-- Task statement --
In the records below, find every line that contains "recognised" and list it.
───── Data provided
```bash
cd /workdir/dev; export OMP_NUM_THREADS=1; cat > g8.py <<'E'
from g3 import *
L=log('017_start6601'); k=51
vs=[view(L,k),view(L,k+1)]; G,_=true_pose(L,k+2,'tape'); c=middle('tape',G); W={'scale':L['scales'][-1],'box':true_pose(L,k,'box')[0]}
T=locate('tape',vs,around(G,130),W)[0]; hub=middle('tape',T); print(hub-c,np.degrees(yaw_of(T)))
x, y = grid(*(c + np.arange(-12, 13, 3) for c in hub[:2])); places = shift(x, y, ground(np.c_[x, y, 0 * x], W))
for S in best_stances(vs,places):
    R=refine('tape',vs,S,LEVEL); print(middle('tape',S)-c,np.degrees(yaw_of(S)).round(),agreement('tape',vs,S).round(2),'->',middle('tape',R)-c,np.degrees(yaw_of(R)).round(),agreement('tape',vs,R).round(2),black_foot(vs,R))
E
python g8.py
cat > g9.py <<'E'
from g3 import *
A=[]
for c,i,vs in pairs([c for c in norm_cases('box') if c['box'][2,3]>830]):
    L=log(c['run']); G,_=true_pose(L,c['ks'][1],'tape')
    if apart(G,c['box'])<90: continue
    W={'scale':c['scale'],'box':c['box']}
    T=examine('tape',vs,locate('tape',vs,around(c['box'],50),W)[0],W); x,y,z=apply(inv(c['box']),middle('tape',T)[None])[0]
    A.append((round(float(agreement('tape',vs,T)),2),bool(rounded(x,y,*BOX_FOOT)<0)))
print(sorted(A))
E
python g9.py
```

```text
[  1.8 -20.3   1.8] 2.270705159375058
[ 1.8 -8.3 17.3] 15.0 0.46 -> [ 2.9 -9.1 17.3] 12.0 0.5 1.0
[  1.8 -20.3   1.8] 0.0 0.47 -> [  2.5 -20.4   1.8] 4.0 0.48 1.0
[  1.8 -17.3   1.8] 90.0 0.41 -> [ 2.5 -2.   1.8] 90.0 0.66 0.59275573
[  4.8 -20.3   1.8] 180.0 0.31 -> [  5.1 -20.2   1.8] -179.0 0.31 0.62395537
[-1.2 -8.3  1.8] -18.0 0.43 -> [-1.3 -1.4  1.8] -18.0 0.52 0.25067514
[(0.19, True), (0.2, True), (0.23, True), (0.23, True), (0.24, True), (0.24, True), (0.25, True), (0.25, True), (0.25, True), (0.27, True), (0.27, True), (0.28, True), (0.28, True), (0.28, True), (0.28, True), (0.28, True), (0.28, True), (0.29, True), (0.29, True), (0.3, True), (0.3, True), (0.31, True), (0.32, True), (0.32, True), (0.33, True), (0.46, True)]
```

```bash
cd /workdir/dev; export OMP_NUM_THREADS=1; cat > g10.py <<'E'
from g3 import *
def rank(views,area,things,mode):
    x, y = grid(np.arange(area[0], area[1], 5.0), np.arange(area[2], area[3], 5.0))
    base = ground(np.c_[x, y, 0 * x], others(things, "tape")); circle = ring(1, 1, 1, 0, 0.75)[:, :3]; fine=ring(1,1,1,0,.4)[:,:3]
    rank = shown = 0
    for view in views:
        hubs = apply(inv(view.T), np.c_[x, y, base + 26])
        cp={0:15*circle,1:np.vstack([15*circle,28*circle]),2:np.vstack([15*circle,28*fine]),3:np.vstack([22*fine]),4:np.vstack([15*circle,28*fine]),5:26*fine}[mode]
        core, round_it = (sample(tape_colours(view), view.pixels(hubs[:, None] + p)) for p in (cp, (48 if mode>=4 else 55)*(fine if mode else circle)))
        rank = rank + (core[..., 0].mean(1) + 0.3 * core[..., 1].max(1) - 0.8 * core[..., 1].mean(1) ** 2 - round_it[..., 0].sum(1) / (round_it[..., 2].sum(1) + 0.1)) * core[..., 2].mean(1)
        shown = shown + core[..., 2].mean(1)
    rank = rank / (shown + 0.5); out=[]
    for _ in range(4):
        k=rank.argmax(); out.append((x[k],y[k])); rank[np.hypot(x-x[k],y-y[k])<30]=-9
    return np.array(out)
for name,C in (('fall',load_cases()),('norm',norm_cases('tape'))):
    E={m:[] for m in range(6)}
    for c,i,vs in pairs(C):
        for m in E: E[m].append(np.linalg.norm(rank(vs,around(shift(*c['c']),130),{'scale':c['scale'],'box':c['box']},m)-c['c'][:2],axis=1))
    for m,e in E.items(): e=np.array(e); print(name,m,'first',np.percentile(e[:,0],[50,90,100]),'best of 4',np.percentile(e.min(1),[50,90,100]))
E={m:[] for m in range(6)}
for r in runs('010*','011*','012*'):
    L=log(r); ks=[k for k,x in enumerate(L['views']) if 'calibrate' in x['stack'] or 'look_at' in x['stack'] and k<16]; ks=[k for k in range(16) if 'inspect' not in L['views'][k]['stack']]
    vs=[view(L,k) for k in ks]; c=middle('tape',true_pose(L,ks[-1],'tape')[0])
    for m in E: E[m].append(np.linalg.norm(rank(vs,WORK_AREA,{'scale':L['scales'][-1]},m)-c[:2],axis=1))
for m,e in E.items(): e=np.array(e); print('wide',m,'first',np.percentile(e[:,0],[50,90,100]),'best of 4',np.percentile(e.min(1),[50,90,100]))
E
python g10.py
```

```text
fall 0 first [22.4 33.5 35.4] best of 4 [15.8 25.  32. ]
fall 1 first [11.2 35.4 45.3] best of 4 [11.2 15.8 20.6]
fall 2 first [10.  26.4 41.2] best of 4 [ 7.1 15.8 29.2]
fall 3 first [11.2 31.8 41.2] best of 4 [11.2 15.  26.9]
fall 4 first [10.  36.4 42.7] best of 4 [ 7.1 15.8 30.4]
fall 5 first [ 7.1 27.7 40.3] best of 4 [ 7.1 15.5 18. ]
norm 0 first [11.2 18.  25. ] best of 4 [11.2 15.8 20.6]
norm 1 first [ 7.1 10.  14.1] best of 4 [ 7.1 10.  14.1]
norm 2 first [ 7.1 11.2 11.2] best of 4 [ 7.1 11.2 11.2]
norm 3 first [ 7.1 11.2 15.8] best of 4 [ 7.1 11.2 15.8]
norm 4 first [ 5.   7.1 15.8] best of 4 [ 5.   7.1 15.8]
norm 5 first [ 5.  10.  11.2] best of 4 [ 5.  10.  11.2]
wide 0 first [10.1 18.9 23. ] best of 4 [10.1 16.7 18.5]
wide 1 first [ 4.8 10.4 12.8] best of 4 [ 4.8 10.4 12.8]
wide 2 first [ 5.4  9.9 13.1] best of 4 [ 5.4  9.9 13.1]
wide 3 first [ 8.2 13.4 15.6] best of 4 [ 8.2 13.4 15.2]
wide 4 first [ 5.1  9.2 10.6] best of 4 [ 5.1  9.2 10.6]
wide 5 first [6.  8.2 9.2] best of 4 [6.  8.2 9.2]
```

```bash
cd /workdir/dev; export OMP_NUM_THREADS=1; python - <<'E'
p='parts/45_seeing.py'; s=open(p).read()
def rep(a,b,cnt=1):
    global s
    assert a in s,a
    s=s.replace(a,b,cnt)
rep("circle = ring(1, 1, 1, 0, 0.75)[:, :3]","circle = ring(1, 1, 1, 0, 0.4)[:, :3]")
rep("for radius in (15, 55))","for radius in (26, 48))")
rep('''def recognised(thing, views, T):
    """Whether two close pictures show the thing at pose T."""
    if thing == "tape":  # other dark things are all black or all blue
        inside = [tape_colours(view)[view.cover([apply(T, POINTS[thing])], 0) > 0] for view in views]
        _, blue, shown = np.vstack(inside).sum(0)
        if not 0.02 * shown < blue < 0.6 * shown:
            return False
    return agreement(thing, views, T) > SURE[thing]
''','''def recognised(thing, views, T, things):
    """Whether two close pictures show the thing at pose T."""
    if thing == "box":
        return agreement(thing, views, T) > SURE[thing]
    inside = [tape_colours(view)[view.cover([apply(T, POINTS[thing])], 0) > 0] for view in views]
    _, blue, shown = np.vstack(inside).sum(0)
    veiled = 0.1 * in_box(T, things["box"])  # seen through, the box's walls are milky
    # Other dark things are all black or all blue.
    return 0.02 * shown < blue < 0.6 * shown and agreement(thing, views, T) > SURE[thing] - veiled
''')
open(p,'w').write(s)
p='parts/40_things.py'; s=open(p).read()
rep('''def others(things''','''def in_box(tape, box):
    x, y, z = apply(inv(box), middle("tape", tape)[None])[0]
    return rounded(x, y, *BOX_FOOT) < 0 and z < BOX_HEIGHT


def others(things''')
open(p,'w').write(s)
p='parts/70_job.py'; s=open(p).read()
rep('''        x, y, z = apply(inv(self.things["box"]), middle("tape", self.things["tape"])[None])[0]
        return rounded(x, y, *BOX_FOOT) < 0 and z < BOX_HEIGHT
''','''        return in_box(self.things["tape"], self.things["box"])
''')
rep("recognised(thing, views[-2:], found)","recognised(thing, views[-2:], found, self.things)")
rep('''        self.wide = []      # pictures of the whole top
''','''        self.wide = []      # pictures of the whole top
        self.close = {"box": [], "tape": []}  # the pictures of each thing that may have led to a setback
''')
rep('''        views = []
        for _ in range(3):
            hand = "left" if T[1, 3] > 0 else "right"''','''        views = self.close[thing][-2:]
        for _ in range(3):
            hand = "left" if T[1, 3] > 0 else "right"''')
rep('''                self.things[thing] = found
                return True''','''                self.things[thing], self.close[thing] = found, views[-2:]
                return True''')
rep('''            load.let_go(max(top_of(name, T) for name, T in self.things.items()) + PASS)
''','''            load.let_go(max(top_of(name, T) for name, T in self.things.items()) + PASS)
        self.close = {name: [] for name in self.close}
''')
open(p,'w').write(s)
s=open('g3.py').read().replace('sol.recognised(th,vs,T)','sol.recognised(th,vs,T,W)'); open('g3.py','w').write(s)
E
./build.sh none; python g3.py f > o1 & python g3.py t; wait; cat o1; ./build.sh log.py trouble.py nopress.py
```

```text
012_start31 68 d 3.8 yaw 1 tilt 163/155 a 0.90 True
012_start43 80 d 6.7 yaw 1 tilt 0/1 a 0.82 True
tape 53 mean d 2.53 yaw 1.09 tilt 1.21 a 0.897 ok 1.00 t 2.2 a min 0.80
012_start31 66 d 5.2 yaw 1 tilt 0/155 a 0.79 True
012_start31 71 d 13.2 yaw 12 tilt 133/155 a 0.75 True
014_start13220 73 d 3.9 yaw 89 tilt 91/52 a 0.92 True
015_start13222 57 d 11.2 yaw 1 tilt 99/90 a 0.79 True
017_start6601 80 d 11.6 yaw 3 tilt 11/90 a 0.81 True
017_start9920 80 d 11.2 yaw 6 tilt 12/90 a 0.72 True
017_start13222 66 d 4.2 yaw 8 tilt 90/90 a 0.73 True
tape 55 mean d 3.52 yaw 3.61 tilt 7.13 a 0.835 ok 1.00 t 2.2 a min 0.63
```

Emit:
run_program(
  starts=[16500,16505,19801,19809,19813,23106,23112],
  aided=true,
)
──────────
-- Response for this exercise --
rep('''def recognised(thing, views, T):
''','''def recognised(thing, views, T, things):
rep("recognised(thing, views[-2:], found)","recognised(thing, views[-2:], found, self.things)")
s=open('g3.py').read().replace('sol.recognised(th,vs,T)','sol.recognised(th,vs,T,W)'); open('g3.py','w').write(s)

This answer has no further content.